Wellness - individual

Physical spoke – 13/03/2018

By Una Harrington

Una Harrington
Dr. Una Harrington – Emergency Physician, Queen Elizabeth II Hospital, Brisbane @drunaem – WRaP EM lead; Founder of WRaP EM

 

Wellness Week Take Home Points

Move your body in any way at all – be opportunistic and be organised

Being well fed literally will fuel your performance……Just ask Dr. Jane Lemaire

 

Move your body – in any way at all

As a shift worker, it is really challenging to commit to a team sport, a regular yoga class or sometimes simply exercising when it’s daylight outside or when a gym is open.

When I started this journey towards wellbeing, I had to move 3 Saturday shifts as a Registrar so I could do a 6-week Intro to Yoga class. The stable ‘grounding’ in Yoga practice that was formed over that 6 weeks (excuse the pun!) is probably the main reason I still practise Yoga today, 8 years later.

But that time off required effort and negotiation. Sometimes, you simply won’t have that control over your roster. So here are a few ideas to help you ‘Move your Body – in any way at all’ regardless of what your roster is.

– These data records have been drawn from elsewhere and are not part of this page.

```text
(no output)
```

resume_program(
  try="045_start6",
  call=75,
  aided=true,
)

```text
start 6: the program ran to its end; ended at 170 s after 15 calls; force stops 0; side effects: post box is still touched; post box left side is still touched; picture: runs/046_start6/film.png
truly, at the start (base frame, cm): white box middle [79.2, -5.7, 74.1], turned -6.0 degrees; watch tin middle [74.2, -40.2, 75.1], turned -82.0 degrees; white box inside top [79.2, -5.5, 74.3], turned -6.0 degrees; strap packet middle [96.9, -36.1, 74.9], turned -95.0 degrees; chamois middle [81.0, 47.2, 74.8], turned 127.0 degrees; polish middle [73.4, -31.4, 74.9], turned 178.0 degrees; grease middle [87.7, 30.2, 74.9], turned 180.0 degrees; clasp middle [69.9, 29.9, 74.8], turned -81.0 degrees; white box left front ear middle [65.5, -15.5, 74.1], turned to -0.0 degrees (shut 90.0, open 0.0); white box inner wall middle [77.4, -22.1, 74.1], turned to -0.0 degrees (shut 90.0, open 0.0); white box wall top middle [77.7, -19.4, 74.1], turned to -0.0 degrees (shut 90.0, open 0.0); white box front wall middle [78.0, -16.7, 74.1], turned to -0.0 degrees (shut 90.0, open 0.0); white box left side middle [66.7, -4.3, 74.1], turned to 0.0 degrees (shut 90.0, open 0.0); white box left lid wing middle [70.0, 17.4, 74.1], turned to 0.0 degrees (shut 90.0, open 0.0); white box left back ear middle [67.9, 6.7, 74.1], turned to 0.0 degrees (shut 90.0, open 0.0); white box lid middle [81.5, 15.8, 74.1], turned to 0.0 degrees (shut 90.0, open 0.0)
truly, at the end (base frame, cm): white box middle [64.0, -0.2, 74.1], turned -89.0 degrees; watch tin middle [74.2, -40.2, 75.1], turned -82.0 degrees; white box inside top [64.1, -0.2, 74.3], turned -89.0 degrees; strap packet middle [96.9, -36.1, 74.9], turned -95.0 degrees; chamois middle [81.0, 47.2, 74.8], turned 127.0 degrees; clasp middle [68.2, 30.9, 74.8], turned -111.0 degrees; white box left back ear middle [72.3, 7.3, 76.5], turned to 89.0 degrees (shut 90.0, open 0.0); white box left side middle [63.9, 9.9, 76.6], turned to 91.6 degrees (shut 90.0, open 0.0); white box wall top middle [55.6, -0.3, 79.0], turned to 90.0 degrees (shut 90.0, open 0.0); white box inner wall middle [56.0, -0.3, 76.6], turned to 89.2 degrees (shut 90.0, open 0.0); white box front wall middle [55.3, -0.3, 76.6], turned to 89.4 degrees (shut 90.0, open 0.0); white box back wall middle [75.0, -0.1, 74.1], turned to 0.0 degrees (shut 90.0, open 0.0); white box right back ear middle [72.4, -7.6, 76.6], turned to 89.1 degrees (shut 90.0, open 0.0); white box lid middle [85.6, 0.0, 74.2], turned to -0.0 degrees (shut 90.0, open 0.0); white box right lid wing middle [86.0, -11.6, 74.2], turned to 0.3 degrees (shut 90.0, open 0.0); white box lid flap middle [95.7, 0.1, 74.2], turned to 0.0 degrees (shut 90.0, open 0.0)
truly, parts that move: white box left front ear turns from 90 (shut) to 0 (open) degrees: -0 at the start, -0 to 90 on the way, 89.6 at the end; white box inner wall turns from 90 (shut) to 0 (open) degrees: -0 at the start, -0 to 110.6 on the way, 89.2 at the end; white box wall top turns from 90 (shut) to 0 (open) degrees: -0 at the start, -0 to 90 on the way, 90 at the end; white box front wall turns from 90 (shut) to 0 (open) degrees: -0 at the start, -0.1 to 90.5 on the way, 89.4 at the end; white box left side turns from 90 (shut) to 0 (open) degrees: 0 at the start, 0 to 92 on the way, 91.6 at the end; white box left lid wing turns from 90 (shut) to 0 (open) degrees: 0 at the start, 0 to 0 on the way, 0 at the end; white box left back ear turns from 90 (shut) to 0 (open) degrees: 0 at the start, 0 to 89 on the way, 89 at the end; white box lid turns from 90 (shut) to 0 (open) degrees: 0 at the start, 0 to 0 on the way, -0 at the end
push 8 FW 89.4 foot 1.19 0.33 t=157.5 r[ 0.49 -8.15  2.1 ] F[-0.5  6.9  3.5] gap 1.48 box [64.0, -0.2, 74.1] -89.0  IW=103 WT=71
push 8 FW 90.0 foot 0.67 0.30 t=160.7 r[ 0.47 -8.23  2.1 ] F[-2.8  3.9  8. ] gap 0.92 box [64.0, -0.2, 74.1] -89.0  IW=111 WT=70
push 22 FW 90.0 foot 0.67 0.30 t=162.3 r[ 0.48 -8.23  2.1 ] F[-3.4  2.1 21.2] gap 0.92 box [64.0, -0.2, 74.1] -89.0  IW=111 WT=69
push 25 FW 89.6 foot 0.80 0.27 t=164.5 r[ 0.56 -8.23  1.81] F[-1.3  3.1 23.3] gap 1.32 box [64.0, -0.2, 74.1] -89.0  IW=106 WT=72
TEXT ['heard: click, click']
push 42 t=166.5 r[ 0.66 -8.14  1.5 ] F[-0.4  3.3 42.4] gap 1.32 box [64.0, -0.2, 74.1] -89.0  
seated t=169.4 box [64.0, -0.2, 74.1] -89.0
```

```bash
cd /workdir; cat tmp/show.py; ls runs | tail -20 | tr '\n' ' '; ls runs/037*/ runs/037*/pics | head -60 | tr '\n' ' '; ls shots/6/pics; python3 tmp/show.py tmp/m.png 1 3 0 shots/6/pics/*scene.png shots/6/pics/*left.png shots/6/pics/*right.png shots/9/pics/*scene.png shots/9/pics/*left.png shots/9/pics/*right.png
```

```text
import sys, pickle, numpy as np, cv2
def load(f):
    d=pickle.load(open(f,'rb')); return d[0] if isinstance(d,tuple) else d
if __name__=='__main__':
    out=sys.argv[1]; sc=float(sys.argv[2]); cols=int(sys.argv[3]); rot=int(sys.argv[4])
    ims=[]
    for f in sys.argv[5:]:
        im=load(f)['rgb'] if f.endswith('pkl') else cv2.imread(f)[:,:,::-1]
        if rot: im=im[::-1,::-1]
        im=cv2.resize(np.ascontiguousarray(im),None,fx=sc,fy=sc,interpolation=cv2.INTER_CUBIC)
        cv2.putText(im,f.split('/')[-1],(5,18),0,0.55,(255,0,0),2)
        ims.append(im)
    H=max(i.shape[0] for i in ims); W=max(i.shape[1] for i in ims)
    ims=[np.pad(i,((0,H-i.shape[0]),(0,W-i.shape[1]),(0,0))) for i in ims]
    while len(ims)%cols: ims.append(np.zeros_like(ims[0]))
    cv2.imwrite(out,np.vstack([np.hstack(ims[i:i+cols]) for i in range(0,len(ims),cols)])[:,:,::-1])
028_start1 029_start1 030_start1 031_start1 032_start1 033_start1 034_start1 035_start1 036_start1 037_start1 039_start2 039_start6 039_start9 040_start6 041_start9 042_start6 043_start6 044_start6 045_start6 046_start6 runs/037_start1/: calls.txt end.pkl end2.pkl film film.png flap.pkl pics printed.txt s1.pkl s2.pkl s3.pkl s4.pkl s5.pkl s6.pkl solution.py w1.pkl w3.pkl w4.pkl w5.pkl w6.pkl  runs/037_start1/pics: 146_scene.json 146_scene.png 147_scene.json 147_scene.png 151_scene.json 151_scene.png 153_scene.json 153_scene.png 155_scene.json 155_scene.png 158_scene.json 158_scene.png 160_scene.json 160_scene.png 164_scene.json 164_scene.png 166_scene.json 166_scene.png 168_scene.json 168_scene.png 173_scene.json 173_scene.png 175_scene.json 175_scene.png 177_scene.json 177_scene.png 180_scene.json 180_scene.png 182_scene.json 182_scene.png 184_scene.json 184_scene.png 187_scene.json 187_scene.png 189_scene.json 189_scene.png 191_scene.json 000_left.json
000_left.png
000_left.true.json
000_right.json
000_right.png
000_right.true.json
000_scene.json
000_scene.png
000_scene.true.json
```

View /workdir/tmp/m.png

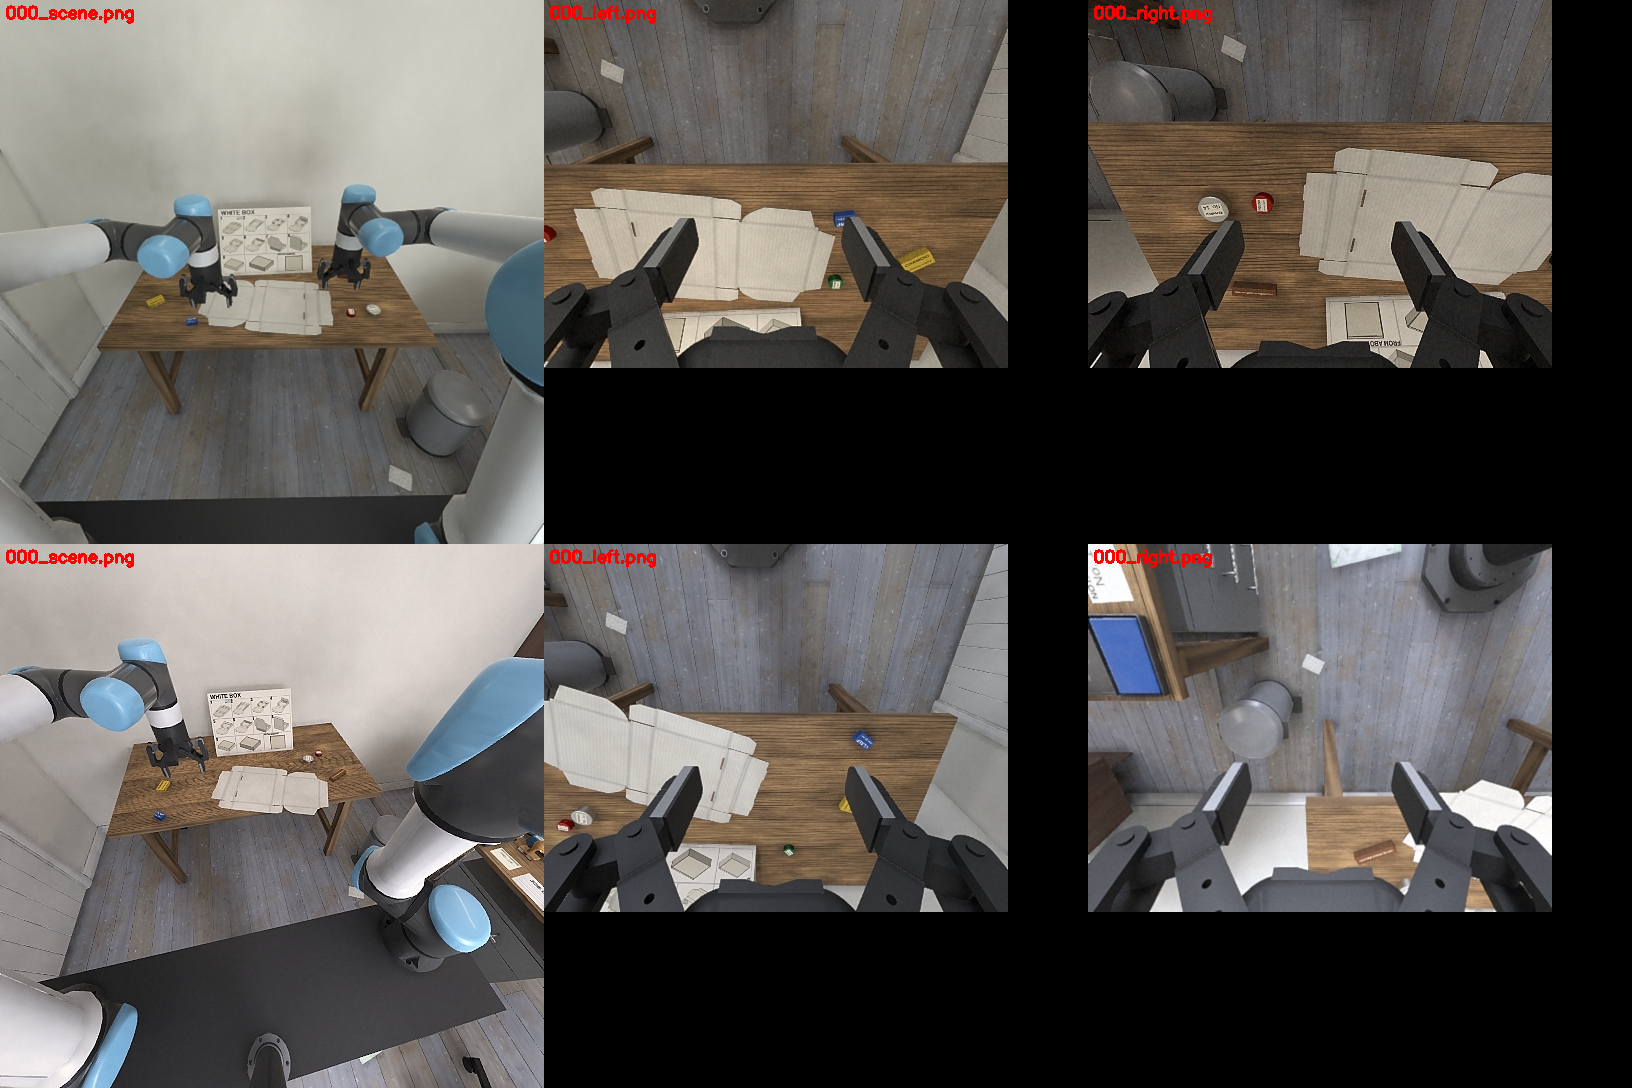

Consider some of the following

  1. Do a ‘Schedule Hack’

In recent podcasts and posts by Emergency Medicine Cases and also Dr Dike Drummond, both have spoken about a Schedule Hack for wellness prioritisation. If your work schedule is on your phone, then considering formally scheduling your run, your yoga class or that Hip Hop dance class you’ve wanted to do for years.

Have a look this short online video by Dike Drummond for further information 

  1. Use shift work to your exercising advantage

Have you ever done a job where you worked Monday to Friday….When you went to a Spin class on Saturday morning and couldn’t get a bike because it was so busy? Or where you went to the pool on Sunday morning for a swim there was no real room in the Slow Lane for your sometimes uncoordinated front crawl (yes, that’s me in the slow lane holding everyone else up!)

How many of your non-shift working friends have the opportunity to go to an exercise class, yoga in my case, regularly at 10 am on a weekday when there is plenty room for your mat and time for your teacher to give you feedback? How many of those ‘normal’ people meet their personal trainer at 9am on a Wednesday when the gym or the park is empty and peaceful?

How can you keep fit, optimise your teams’ culture and make the shift-work work for you and your ED team?

At the Sunshine Coast University Hospital, they have an Ocean Swim Group and a Mountain Bike Group.

4 shift workers from both medical and nursing areas at my ED, just did a 100k walk for Oxfam – yes, they had to be organised but they trained every week for months despite the full-time shift workers they all are.

What could you do where you work to ‘make the shift work, work for you’?

  1. Multi-purpose exercise

If you want to feel more ‘efficient’, you can make that exercise time a bit more multi focused – do yoga and take care of your mind and your body, ring a friend you haven’t spoken to in months while you’re out walking or maybe even go to that Hip Hop dance class with that friend or even your husband!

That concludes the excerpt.